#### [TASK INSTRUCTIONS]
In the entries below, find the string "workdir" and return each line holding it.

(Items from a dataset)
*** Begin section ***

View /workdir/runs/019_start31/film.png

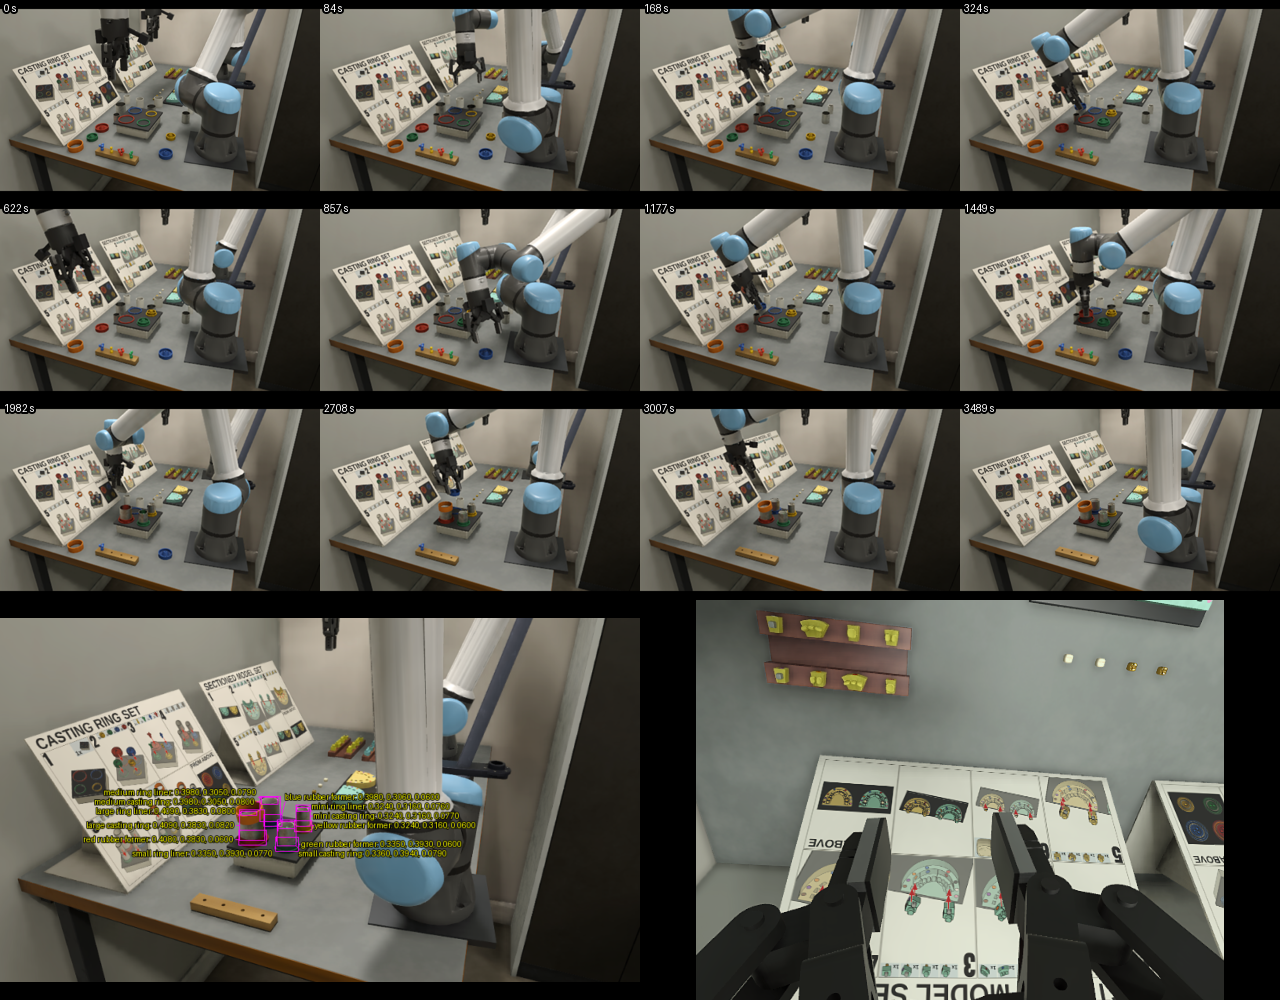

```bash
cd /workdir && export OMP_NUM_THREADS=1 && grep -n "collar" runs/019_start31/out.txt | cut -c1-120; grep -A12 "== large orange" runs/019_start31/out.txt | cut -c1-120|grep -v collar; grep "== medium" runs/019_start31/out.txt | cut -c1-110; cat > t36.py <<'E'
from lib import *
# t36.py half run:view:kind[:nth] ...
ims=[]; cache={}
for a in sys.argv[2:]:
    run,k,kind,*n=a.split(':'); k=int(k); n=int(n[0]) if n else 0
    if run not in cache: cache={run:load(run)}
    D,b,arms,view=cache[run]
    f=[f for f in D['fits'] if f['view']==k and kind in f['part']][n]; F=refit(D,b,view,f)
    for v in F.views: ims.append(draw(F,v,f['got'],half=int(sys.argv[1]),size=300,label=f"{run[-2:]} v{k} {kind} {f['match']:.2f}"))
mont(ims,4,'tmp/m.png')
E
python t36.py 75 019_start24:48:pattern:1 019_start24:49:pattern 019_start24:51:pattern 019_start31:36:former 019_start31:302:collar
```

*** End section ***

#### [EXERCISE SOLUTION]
View /workdir/runs/019_start31/film.png
cd /workdir && export OMP_NUM_THREADS=1 && grep -n "collar" runs/019_start31/out.txt | cut -c1-120; grep -A12 "== large orange" runs/019_start31/out.txt | cut -c1-120|grep -v collar; grep "== medium" runs/019_start31/out.txt | cut -c1-110; cat > t36.py <<'E'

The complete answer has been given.